UC Berkeley finds gig workers could earn $4.82 per hour if MA ballot proposal passes

A coalition of app-based delivery and ride-hail companies like Uber, Lyft and DoorDash recently filed a ballot proposition in Massachusetts to continue classifying gig economy workers as independent contractors, rather than employees. If the measure makes it to the November 2022 ballot and passes, drivers could end up earning as little as a quarter of the minimum wage, according to a University of California-Berkeley study published on Wednesday.

The UC Berkeley Labor Center researchers, Ken Jacobs and Michael Reich, identified multiple loopholes that would change the guaranteed pay from $18 per hour to $4.82 for a typical 15-hour-week driver and $6.74 per hour for a typical 40-hour-week driver receiving a health stipend. The MA Coalition for Independent Work, the group responsible for the initiative, claimed UC Berkeley was pushing “false and misleading information about the ballot question that are not only at odds with the facts, but don’t stand up to scrutiny when compared with the success of Prop 22 in California,” according to a statement released by the coalition.

The MA initiative, which was recently given the green light to start collecting signatures needed to get it on the ballot, is modeled after Proposition 22 in California. Prop 22 passed in November 2020, but in August a superior court judge ruled the law unconstitutional, a decision that will very likely be appealed.

As with Prop 22, the disagreement between advocates and opponents of the MA proposal comes down to the definition of “engaged time” and whether drivers have the right to earn pay outside of those hours. Engaged time is defined as the time when drivers are actively engaged in a gig, like when a delivery driver is driving to pick up food and drop it off. The proposed initiative would guarantee drivers an earnings floor equal to 120% of the MA minimum wage, which would be about $18 per hour in 2023 before customer tips, but only while drivers are actively engaged in a gig. It is this type of calculation that DoorDash drivers who recently protested outside the home of CEO Tony Xu said leads to inadequate pay.

“Much of the drivers’ time between paying rides is spent driving and cruising,” wrote Jacobs and Reich. “Drivers may be returning from a low-demand drop-off site to an area where they are more likely to pick up a ride, or they may be circling in downtown areas where there is no place to park.”

“Uber’s own data indicate that engaged time amounts to only 67% of the drivers’ actual working time,” the researchers continued. “The companies would not pay for the approximately 33% of the time that drivers are waiting between passengers or returning from trips to outlying areas. But such time is a necessary part of drivers’ work … Not paying for that time would be the equivalent of a fast-food restaurant or retail store paying the cashier only when a customer is at the counter. We have labor and employment laws precisely to protect workers from this kind of exploitation.”

Meanwhile, Uber has said drivers could have the app on while rejecting or ignoring dispatches, completing trips for other apps or just running errands and essentially shouldn’t be paid for that time.

The proposed ballot question would also guarantee drivers at least $0.26 per mile to cover the cost of vehicle upkeep and gas, according to the coalition. Jacobs and Reich found that not only is this $0.30 less than the IRS reimbursement rate, but it also, again, only accounts for the time a driver is “active,” which means drivers wouldn’t be reimbursed for vehicle costs accrued in-between rides. Using Uber’s studies, the researchers found 6.6 of the miles driven each hour incur costs that would not be reimbursed under the ballot proposal.
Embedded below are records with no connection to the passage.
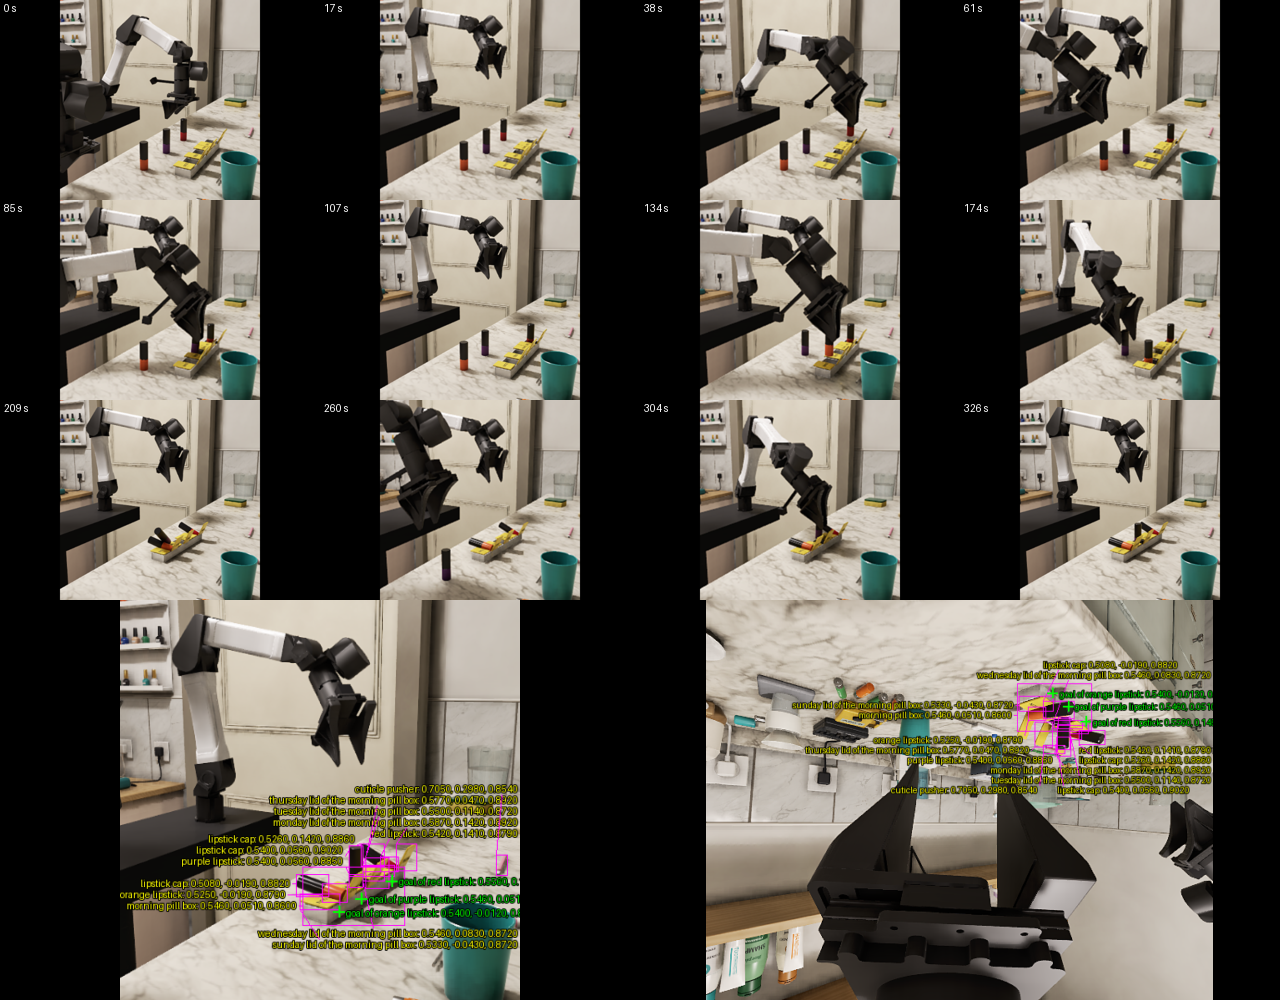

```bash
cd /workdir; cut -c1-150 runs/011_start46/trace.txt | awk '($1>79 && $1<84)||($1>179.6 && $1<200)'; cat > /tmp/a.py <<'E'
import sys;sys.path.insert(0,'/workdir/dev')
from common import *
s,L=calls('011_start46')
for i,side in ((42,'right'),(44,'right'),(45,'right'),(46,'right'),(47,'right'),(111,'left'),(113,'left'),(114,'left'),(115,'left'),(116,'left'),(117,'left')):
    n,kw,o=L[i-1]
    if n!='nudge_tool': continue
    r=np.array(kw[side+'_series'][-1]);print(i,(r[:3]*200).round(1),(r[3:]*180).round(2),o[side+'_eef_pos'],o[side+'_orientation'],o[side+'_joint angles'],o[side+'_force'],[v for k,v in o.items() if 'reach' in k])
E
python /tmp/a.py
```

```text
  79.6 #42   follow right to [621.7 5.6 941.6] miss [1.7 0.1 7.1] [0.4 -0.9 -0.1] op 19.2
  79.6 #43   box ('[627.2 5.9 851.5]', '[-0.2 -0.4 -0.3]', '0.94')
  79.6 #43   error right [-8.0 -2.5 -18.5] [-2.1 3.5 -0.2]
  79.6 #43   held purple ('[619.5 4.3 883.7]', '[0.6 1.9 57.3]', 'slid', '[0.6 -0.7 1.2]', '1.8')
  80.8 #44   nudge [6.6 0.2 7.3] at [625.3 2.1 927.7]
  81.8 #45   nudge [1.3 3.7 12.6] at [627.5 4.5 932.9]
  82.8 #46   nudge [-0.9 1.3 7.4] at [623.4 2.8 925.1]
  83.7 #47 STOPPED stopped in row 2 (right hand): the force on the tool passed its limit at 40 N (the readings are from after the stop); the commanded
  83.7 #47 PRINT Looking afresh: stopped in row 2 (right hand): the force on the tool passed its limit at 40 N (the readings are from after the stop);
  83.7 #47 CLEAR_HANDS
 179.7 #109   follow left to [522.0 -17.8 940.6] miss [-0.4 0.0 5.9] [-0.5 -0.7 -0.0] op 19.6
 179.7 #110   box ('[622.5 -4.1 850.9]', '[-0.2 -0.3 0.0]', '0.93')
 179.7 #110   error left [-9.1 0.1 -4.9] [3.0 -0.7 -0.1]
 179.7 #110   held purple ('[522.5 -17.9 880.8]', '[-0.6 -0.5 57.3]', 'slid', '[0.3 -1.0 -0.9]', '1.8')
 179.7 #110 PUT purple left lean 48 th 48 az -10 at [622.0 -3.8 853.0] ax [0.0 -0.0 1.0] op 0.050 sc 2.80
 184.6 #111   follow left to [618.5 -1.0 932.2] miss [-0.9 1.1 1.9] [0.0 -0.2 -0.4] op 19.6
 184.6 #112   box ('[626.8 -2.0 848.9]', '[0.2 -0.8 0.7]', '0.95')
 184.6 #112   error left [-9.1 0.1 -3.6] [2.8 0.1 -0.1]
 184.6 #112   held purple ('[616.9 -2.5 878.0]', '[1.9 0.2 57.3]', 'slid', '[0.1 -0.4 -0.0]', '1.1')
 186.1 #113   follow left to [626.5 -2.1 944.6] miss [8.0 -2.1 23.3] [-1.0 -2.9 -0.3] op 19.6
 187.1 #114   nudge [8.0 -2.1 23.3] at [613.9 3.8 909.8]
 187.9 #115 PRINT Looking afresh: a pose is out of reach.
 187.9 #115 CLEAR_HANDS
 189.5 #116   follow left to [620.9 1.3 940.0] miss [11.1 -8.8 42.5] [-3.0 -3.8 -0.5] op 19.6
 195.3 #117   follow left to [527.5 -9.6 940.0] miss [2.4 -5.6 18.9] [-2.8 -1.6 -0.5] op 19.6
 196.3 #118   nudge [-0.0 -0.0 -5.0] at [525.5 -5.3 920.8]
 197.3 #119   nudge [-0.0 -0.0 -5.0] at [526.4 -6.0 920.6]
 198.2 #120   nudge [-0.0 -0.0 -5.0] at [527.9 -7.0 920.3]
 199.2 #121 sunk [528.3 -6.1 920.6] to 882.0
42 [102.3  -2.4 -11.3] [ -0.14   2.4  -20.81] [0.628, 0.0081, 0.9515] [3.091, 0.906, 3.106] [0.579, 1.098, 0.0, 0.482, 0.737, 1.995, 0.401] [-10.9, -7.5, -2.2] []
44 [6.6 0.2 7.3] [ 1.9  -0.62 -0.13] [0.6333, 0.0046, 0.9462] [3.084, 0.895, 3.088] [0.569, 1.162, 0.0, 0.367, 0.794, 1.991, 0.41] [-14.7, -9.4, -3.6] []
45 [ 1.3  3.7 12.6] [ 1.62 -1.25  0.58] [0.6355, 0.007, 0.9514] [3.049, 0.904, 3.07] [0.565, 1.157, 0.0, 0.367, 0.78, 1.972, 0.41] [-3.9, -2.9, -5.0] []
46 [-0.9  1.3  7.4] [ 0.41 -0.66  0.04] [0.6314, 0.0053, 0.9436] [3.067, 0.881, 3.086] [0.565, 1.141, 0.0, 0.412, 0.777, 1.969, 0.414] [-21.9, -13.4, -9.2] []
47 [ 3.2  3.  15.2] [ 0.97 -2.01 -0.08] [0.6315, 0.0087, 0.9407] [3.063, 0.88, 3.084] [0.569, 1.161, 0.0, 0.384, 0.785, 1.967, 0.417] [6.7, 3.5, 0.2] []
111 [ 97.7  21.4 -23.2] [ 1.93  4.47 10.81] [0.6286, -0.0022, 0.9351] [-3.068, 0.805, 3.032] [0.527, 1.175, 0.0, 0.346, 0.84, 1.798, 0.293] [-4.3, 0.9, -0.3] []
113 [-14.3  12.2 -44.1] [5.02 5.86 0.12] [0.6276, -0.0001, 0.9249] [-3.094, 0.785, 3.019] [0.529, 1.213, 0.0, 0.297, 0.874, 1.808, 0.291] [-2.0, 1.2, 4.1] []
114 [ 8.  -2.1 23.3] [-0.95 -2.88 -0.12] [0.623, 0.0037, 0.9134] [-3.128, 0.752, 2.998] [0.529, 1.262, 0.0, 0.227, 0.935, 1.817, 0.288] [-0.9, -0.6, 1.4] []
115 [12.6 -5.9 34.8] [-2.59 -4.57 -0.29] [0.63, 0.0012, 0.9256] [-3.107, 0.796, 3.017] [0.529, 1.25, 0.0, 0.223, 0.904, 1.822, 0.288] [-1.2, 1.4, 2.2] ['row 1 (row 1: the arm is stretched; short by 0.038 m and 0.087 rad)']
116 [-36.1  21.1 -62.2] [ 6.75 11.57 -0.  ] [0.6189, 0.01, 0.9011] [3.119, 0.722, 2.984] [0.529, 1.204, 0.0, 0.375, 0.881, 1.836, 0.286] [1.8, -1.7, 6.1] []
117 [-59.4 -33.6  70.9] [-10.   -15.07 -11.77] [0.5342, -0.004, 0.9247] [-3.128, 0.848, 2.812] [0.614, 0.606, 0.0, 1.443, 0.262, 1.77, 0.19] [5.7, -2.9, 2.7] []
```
Also included in the coalition’s proposal are a series of new benefits including paid sick time, paid family and medical leave, occupational accident insurance and healthcare stipends for those who work at least 15 hours per week. In some cases, a company may require a driver to also submit proof of current enrollment in a qualifying health plan in order to be eligible for the stipend. Most drivers do spend an average of 15 hours per week on the app, say the researchers, but since a third of that time is spent unengaged, a driver would actually have to work 22 hours to be eligible for the stipend. Finding drivers who work those hours and already have insurance coverage would rule out the majority of drivers from qualifying for health stipends, according to Jacobs and Reich.

Finally, because independent contractors are required to pay both employer and employee shares of payroll taxes, drivers would end up having to pay up to 11.8% of their total income, another cost which app-based companies are not offsetting with the current language of their proposal.

“These numbers are completely ridiculous — I wouldn’t be doing this job if I wasn’t making well above minimum wage,” said Luis Ramos, a Lyft driver from Worcester, in a statement from the MA Coalition for Independent Work. “Every driver I know prefers this work because they make good money and they do it whenever they want for however long they want. That’s what we’re trying to protect with this ballot question.”

Massachusetts and California aren’t the only ones debating worker’s rights with app-based companies. In March, Uber lost a legal battle in the United Kingdom over similar driver classifications and had to reclassify drivers as employees, and earlier this month, Dutch courts ruled that Uber drivers are employees not freelancers.